The final scene shows the cordless landline phone on the table in Kseniya's house at Moscow ringing, with Yegor calling three times but no one answers and leaving a message, and surprisingly, Lyokha finally calls and the film ends.

== Production ==
The central plot is based on two true stories: a man dragged his ex-girlfriend from South Ossetia in August 2008; and the second on the producer's friend's son who suffered dissociation. The film was shot from March to August 2011. Most of the scenes of South Ossetia were shot in Abkhazia and North Ossetia–Alania. Most extras were Abkhazians, but the characters, who speak in Ossetian, were played or were dubbed by North Ossetian actors. The official trailer was created in Trailerhouse by Sundown Entertainment.

== Film distribution ==
The premiere of the film took place in Moscow on 17 February 2012 at the cinema Pushkinski. The film was released across Russia on 21 February 2012. The premiere was planned for Defender of the Fatherland Day and so the film had much competition.
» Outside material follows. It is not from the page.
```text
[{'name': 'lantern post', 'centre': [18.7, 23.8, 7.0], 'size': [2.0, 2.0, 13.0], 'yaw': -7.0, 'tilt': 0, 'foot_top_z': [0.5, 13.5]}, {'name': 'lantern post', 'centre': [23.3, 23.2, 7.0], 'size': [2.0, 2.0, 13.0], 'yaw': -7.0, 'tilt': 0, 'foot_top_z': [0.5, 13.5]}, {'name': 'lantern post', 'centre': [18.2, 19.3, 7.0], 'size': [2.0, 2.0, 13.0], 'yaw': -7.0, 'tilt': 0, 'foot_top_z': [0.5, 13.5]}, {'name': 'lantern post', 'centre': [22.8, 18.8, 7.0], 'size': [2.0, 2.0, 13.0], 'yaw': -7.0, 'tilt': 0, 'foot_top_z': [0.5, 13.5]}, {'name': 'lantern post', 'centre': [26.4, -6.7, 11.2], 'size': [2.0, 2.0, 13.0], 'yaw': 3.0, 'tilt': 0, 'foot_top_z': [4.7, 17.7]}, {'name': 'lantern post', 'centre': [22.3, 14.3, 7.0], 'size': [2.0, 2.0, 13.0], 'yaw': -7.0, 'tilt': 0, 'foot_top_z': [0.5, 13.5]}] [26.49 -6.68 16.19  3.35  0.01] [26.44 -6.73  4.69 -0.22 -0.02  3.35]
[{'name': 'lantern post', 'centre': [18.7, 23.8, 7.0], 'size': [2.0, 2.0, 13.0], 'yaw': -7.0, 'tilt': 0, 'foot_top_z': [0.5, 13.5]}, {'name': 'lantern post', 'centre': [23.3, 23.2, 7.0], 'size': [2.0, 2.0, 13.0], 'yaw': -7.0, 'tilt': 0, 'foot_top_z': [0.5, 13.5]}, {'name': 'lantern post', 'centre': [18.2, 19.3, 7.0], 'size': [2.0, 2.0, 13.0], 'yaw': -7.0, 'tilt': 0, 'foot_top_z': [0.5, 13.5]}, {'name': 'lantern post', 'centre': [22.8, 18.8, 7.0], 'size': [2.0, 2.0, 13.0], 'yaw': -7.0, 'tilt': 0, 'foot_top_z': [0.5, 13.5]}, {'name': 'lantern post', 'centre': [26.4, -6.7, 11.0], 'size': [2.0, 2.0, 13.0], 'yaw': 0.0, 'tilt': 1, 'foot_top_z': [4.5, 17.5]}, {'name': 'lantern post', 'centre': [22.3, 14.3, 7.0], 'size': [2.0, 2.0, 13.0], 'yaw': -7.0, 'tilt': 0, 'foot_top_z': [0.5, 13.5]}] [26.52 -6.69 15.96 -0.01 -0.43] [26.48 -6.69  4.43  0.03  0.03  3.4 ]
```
In the first week of distribution the film was in the lead at the box office and collected more than 140,000,000 rubles (about 5,000,000 dollars) for the first weekend. In total, August Eighth netted about 10,000,000 dollars in Russian theaters, much less than the gross of Faiziyev's previous film, Turkish Gambit. The début of the film with English subtitles took place in Australia on 1 September 2012 under the title August 8th at the Russian Resurrection Film Festival 2012.

== Home media ==
In Russia, the film was released on DVD on 22 March 2012 and on Blu-ray on 14 June 2012. Neither edition contains any subtitles. A French dub of the movie called War Zone was released on DVD and Blu-ray in France on 7 August 2013.